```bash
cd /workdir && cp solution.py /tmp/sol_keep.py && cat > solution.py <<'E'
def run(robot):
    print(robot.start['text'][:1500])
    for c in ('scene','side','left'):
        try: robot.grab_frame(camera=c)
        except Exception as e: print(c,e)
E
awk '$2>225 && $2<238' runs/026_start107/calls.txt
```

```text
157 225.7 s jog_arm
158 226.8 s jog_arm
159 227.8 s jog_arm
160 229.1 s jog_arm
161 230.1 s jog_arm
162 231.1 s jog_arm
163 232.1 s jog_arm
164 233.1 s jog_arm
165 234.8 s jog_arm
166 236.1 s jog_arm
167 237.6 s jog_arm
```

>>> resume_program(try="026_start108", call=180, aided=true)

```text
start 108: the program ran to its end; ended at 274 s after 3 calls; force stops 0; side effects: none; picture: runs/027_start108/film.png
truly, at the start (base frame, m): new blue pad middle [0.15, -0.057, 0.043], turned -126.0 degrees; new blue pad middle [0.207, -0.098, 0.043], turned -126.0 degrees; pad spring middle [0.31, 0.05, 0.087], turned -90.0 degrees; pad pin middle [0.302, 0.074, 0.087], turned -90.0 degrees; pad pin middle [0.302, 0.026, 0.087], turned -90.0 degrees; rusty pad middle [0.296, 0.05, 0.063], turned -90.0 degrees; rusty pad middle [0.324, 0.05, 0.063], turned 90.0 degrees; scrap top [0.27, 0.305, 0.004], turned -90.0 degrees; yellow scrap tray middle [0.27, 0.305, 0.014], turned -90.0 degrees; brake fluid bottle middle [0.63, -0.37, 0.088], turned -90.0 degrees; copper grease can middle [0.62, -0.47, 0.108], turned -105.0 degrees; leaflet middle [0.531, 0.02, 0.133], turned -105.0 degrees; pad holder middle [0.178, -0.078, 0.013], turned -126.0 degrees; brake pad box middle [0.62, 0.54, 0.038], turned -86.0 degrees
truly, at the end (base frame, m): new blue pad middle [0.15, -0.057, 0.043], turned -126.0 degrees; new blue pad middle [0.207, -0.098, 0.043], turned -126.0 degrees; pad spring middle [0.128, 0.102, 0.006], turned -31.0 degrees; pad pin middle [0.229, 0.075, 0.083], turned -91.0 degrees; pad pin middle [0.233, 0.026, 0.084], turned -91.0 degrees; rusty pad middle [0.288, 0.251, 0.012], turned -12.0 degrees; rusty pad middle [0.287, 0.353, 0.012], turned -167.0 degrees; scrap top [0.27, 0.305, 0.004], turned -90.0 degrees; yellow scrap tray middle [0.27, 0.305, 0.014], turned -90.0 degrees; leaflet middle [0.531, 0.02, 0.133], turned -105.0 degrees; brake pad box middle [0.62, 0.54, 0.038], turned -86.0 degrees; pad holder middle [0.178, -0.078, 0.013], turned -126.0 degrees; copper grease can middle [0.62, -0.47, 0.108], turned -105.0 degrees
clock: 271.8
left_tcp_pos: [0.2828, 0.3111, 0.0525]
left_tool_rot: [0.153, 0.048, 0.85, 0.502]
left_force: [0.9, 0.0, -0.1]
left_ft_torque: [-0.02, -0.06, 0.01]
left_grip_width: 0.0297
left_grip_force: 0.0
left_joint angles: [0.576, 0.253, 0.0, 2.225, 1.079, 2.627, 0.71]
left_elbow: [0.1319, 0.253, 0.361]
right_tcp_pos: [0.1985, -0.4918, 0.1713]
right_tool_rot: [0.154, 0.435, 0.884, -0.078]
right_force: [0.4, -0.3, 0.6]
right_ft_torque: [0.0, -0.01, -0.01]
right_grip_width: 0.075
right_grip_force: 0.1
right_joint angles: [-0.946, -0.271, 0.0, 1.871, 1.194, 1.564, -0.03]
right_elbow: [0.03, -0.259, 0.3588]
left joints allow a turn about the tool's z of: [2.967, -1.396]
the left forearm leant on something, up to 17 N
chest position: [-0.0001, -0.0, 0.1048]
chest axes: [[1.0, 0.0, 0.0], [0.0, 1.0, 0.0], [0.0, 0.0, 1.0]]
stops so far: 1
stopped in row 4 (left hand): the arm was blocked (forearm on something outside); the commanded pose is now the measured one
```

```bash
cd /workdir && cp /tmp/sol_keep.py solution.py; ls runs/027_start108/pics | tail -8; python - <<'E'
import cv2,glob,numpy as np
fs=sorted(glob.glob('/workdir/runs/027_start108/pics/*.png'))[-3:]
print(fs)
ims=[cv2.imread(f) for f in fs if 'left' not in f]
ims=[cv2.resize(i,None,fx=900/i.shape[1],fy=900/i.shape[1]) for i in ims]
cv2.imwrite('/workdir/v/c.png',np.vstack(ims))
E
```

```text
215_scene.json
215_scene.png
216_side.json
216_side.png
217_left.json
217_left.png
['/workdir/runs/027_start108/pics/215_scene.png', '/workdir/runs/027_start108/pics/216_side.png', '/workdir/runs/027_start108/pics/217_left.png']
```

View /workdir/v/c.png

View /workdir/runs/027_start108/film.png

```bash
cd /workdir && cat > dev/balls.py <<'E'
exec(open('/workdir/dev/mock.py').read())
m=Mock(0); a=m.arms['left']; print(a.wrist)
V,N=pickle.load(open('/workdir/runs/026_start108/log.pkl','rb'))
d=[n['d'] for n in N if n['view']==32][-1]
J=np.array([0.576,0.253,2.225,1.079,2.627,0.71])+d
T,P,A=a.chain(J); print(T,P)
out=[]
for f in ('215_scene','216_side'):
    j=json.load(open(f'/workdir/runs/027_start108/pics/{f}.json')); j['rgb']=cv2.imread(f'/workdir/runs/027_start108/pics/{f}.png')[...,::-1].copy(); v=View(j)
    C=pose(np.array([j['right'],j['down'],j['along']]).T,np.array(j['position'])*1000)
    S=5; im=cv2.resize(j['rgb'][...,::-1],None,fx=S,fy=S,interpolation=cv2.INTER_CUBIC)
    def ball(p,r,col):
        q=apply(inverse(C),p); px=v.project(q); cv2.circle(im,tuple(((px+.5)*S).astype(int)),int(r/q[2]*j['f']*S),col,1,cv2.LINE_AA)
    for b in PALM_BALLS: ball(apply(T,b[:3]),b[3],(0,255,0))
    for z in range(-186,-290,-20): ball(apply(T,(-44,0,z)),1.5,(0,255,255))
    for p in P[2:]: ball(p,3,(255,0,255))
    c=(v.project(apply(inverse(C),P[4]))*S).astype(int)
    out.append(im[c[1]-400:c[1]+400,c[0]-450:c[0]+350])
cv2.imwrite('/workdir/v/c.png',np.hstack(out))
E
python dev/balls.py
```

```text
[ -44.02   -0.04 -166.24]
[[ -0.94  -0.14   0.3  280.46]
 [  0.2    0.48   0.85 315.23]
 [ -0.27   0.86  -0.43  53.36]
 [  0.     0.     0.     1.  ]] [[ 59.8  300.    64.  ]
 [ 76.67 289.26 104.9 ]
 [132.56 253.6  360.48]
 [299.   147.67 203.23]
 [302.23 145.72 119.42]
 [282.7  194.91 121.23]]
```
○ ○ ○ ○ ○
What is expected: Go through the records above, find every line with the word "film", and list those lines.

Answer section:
start 108: the program ran to its end; ended at 274 s after 3 calls; force stops 0; side effects: none; picture: runs/027_start108/film.png
View /workdir/runs/027_start108/film.png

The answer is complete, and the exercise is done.